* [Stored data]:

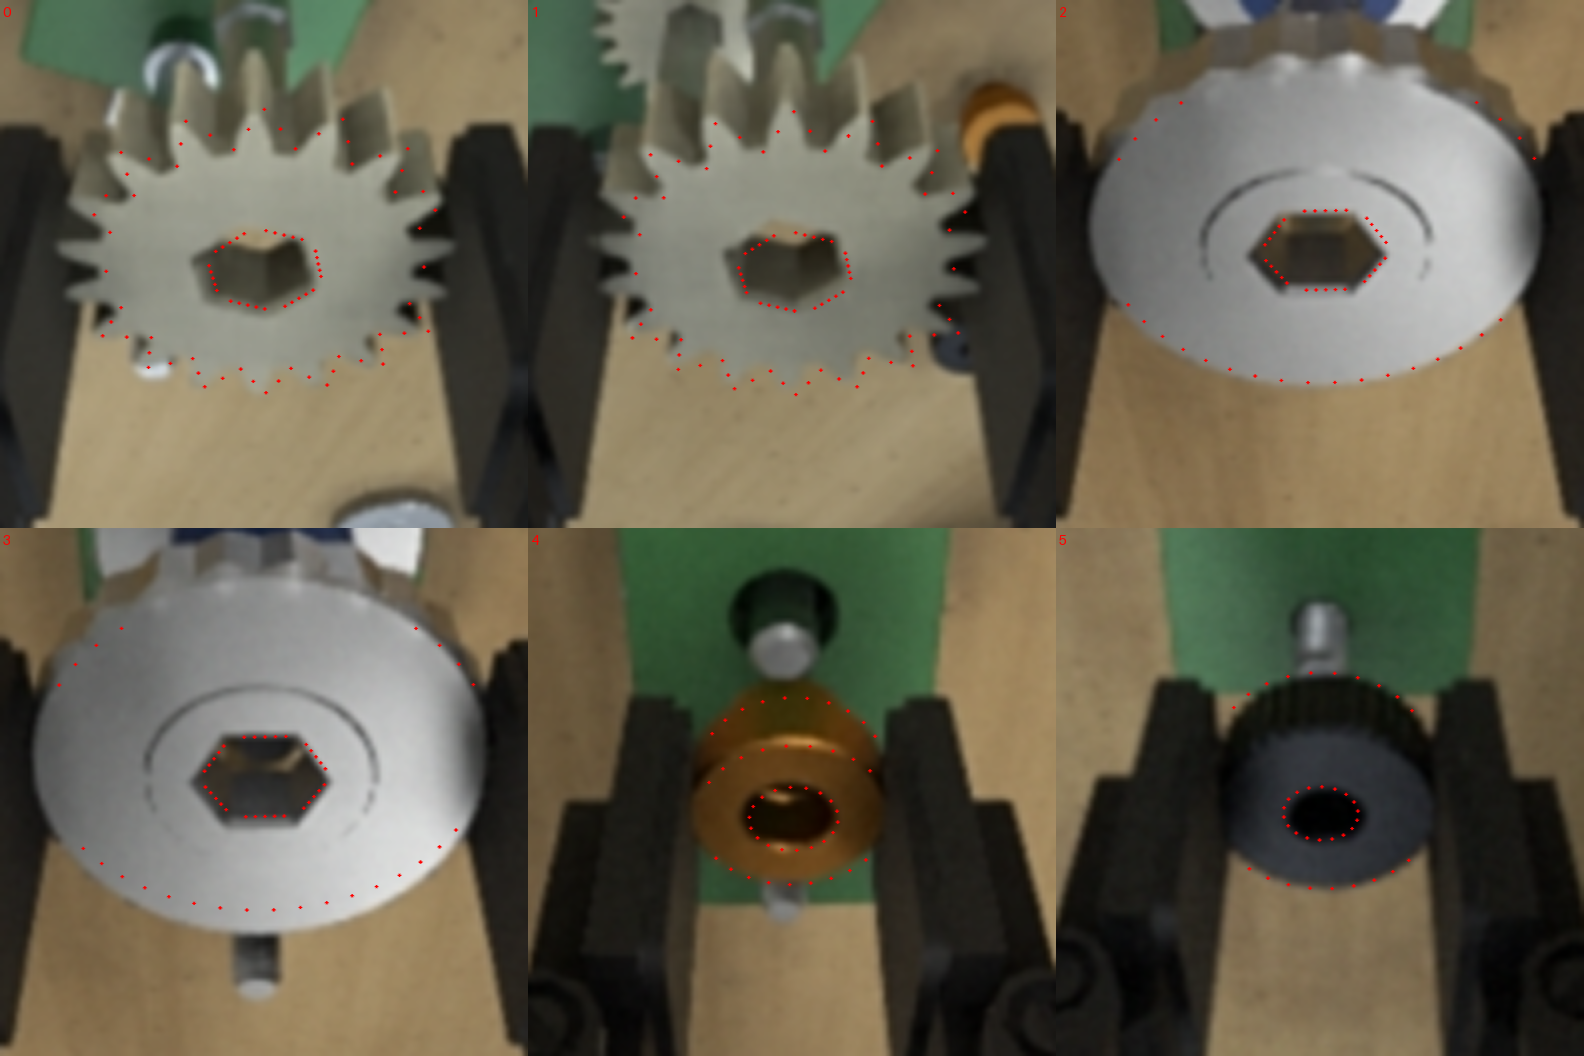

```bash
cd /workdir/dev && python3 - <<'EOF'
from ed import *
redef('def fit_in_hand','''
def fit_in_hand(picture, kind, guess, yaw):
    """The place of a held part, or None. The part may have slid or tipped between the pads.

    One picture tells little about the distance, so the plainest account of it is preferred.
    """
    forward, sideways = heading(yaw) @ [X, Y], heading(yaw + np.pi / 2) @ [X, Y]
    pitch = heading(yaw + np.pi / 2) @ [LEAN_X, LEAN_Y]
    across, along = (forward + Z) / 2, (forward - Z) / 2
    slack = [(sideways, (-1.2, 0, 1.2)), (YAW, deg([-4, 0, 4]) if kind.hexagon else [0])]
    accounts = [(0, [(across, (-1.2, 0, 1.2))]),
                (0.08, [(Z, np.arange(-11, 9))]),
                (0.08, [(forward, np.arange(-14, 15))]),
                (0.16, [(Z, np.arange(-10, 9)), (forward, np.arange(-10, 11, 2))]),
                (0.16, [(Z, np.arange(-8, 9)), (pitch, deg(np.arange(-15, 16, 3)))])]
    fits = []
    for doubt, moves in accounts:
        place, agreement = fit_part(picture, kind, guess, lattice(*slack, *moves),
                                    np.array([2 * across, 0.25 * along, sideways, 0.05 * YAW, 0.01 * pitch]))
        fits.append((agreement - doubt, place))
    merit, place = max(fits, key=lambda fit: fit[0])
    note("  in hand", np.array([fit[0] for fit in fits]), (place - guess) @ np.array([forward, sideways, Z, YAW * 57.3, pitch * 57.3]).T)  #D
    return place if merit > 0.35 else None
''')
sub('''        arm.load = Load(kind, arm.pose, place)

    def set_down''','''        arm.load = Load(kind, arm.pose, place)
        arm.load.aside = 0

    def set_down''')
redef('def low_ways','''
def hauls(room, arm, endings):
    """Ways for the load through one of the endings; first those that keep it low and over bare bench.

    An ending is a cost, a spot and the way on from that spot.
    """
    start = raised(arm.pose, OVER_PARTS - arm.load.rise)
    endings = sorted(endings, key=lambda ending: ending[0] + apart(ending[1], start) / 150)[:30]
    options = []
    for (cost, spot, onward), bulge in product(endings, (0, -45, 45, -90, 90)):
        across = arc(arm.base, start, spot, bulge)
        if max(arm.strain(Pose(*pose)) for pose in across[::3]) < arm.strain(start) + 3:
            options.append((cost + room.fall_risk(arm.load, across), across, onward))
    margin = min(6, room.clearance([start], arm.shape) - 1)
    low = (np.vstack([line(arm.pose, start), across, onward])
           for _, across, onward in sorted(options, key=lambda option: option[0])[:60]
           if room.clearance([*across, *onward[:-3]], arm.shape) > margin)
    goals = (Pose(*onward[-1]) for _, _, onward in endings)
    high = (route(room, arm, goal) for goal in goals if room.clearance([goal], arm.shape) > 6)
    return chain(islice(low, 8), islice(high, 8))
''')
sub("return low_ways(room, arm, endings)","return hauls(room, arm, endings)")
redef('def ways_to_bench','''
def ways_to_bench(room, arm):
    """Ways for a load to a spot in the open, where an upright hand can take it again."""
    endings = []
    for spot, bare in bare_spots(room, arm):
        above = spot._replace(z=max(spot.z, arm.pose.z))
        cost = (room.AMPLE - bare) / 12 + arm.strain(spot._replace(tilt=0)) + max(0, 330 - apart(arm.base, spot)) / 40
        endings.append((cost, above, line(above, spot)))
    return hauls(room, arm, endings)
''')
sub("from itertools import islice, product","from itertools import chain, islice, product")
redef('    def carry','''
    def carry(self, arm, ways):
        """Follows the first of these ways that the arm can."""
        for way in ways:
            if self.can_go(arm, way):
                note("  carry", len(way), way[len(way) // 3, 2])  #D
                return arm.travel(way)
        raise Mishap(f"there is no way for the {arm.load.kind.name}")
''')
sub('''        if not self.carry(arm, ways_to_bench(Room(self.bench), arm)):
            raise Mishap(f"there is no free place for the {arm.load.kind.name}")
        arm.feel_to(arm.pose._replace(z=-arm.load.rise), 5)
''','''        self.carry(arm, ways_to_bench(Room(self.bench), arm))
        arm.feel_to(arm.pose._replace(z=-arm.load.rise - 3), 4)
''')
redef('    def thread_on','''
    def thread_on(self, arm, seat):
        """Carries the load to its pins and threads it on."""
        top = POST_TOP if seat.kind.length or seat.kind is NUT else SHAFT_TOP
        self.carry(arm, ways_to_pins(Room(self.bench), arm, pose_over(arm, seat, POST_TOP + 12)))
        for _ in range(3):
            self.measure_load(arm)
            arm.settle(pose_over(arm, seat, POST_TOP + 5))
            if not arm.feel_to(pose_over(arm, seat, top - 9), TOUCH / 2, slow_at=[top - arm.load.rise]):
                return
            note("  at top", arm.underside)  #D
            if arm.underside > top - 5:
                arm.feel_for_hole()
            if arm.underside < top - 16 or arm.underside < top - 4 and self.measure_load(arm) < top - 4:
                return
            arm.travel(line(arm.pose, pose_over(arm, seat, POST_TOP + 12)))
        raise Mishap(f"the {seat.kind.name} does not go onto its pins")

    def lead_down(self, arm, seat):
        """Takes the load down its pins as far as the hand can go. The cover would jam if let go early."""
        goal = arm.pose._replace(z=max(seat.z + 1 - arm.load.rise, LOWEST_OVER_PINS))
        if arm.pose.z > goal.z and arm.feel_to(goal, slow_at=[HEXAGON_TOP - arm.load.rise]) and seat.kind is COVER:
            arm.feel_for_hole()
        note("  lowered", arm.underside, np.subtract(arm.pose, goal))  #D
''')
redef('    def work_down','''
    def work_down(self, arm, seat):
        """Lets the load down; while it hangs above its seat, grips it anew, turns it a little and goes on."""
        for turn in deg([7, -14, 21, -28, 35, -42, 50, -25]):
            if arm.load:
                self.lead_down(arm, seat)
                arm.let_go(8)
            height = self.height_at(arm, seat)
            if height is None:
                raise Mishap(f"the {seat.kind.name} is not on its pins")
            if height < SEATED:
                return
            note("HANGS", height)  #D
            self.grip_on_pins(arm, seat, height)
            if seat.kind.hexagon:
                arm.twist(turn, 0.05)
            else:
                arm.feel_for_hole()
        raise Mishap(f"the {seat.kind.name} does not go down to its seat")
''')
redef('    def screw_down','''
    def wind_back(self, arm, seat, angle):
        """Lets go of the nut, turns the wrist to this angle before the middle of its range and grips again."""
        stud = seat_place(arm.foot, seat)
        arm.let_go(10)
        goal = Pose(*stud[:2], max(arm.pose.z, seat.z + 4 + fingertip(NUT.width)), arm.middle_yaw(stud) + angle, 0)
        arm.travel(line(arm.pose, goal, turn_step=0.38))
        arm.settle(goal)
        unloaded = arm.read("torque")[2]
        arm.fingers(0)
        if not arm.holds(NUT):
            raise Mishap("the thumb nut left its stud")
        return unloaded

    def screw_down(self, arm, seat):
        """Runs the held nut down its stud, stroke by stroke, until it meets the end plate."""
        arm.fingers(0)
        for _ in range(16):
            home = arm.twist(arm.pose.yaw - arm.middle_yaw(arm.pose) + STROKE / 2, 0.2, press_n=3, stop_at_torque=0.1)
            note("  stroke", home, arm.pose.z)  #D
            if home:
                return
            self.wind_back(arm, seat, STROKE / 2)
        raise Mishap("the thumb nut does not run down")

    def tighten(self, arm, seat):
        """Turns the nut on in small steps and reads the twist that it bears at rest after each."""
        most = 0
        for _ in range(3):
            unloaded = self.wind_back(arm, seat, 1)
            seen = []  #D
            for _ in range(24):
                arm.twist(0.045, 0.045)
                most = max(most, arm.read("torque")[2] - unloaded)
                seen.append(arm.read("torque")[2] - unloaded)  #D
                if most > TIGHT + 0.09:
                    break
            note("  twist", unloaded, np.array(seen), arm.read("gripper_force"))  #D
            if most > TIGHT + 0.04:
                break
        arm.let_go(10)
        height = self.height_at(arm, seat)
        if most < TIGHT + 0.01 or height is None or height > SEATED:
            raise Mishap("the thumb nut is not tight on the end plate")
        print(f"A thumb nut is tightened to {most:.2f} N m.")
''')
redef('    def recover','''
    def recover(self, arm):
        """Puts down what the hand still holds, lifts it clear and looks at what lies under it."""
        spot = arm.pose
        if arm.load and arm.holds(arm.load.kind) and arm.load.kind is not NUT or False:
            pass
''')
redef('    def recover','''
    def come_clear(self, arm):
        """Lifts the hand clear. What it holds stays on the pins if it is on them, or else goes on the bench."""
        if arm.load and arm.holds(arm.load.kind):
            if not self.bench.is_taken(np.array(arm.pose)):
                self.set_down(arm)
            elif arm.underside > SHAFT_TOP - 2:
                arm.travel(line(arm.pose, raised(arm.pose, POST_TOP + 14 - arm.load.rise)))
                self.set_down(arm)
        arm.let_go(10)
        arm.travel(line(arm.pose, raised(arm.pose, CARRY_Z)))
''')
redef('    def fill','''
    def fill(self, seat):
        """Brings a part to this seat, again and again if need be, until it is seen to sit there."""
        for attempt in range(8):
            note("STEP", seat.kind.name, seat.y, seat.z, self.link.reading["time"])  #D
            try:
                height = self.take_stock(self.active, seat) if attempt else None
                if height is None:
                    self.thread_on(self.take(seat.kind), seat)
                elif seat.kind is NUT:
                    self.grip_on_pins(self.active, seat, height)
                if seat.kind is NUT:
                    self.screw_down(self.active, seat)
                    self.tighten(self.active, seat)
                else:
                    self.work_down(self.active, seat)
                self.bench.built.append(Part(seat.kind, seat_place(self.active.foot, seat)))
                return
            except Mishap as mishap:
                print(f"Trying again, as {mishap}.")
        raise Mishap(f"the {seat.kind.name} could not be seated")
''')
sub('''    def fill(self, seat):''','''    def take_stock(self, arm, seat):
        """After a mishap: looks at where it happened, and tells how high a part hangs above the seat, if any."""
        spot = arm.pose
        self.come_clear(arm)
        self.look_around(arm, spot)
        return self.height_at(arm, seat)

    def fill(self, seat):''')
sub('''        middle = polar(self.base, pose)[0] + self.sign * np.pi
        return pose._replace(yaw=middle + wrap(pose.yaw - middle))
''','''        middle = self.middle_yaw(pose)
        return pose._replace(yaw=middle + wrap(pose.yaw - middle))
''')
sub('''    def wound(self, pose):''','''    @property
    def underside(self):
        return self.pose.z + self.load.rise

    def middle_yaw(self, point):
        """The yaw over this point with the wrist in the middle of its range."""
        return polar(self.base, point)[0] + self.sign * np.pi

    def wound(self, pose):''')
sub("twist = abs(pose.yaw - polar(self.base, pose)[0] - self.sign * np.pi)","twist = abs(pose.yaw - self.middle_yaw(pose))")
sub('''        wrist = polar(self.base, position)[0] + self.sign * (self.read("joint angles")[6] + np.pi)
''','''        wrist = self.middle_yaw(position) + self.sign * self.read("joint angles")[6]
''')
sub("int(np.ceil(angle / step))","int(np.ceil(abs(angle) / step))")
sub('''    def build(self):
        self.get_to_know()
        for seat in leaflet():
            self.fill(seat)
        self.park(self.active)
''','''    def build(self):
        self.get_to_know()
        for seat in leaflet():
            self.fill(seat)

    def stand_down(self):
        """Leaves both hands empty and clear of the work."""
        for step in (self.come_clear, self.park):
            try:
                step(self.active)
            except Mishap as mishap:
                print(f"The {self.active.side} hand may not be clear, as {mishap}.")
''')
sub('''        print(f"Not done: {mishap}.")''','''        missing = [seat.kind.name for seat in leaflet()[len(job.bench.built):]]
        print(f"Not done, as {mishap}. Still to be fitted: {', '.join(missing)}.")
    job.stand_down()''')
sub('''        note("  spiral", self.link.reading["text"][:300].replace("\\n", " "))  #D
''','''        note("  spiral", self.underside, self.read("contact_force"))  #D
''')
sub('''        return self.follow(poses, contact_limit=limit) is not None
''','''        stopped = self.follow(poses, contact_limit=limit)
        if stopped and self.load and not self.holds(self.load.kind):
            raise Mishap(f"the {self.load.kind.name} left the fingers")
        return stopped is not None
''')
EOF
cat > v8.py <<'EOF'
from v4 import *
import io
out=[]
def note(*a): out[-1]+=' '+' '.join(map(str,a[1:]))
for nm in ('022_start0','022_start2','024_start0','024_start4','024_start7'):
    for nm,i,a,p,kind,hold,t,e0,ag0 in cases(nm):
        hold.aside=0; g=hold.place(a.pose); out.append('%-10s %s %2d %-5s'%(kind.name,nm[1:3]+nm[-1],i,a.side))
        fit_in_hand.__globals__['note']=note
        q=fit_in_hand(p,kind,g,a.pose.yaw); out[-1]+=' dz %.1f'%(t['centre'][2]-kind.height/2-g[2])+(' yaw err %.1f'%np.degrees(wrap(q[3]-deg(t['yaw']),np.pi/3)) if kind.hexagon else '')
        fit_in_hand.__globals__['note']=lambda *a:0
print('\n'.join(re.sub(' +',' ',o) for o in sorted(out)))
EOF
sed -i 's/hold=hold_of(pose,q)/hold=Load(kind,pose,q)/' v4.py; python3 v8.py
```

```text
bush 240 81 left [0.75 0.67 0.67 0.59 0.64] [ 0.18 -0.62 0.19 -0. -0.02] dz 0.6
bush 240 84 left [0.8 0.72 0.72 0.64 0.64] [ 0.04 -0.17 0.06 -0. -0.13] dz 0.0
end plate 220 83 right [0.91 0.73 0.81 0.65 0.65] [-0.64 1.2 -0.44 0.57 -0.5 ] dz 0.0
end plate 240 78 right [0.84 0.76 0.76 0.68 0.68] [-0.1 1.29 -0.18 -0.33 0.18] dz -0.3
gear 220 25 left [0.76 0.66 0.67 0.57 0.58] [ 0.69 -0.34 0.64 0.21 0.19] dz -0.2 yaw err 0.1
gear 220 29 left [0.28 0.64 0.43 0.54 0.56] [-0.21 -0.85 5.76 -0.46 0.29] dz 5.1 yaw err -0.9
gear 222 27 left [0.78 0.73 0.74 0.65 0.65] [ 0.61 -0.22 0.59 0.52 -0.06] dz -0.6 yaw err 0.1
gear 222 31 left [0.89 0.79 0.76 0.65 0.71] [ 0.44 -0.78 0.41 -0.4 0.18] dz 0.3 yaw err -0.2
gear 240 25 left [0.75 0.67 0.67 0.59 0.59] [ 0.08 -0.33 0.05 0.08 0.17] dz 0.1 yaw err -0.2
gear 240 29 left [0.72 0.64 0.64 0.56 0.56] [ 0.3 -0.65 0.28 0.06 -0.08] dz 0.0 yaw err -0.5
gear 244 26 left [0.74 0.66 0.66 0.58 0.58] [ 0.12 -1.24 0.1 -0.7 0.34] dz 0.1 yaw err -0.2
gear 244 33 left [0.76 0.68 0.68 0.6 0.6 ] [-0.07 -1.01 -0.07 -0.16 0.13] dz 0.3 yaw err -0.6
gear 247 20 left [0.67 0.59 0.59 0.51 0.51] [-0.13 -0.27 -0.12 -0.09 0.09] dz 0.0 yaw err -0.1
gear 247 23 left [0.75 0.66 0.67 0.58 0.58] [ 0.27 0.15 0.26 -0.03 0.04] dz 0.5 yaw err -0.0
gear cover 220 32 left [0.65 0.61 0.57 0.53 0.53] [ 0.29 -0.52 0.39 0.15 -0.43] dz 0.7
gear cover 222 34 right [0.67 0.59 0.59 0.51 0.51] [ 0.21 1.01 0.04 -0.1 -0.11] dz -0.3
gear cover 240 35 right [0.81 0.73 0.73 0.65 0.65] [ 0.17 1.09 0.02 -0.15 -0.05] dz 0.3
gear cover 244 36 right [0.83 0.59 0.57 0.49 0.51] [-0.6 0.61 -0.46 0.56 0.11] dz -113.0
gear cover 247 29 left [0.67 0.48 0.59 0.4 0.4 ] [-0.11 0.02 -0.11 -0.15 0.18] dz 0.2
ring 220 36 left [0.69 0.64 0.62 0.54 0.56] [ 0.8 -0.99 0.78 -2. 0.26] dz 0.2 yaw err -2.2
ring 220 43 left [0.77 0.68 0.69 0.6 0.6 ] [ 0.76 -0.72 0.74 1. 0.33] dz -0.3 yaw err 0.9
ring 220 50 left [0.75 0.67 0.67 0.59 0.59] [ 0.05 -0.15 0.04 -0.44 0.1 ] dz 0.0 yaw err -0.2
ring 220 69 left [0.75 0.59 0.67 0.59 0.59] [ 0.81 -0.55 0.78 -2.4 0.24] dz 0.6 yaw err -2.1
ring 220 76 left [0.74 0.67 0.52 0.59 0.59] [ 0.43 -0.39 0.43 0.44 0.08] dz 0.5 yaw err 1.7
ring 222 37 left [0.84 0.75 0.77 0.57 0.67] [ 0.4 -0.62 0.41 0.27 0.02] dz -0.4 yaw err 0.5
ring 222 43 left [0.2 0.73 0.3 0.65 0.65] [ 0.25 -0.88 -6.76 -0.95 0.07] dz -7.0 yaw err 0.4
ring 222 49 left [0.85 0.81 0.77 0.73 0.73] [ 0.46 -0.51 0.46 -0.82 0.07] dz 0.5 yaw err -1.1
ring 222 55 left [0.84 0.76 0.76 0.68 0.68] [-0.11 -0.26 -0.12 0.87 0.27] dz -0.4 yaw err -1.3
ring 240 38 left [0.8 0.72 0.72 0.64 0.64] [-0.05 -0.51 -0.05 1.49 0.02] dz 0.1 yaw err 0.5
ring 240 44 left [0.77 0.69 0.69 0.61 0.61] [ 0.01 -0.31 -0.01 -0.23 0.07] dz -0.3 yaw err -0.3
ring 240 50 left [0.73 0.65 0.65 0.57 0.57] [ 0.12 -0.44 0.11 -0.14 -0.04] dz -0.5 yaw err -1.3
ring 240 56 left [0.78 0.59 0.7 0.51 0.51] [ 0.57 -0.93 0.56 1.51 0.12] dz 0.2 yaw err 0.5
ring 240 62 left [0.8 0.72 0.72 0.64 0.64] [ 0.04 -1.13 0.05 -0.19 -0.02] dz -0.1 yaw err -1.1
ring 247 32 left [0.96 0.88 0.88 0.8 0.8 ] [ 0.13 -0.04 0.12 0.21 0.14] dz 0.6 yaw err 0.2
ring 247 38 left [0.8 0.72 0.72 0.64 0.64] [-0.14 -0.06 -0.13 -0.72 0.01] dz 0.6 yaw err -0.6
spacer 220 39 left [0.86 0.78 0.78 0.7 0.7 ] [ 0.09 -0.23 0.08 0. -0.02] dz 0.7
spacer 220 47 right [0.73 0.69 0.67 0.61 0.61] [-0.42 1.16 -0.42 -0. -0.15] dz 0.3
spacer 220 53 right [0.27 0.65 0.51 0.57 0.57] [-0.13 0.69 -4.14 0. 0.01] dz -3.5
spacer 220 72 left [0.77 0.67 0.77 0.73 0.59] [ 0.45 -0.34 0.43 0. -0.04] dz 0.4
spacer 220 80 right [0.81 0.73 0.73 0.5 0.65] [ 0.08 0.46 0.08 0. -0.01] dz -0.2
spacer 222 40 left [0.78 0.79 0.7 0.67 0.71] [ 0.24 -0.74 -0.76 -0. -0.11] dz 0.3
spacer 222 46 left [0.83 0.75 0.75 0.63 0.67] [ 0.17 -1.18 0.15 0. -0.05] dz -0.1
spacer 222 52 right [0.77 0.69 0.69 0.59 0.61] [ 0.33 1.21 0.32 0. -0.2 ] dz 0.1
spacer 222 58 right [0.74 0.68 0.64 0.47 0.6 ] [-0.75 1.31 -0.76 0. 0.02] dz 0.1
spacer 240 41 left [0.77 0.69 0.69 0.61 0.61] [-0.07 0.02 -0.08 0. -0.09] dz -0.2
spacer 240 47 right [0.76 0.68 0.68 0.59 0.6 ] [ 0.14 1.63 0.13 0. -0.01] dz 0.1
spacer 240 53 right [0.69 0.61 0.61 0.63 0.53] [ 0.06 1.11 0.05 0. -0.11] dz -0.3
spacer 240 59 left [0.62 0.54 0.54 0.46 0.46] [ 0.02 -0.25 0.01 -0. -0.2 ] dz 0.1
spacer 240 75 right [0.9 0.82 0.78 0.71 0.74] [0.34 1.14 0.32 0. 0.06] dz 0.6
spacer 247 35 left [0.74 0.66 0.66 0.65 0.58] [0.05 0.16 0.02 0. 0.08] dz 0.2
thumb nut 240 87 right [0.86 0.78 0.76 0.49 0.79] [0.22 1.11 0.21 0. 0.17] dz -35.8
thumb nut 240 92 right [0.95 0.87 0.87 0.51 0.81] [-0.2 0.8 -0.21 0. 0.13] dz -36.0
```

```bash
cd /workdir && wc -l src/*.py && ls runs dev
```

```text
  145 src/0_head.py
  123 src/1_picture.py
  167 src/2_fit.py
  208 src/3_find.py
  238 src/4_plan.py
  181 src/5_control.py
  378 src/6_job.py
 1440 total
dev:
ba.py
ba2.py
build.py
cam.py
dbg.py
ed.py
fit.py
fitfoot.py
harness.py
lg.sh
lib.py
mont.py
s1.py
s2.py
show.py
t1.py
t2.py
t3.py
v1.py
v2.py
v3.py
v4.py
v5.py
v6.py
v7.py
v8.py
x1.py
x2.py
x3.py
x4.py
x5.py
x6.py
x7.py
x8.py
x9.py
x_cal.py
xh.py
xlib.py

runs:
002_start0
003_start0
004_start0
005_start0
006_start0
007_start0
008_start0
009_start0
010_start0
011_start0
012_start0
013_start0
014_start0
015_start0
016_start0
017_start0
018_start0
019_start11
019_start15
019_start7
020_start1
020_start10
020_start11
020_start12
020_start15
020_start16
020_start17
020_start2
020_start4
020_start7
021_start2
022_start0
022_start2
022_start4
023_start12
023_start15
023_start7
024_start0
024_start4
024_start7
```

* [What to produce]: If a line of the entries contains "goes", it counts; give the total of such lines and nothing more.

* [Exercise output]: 2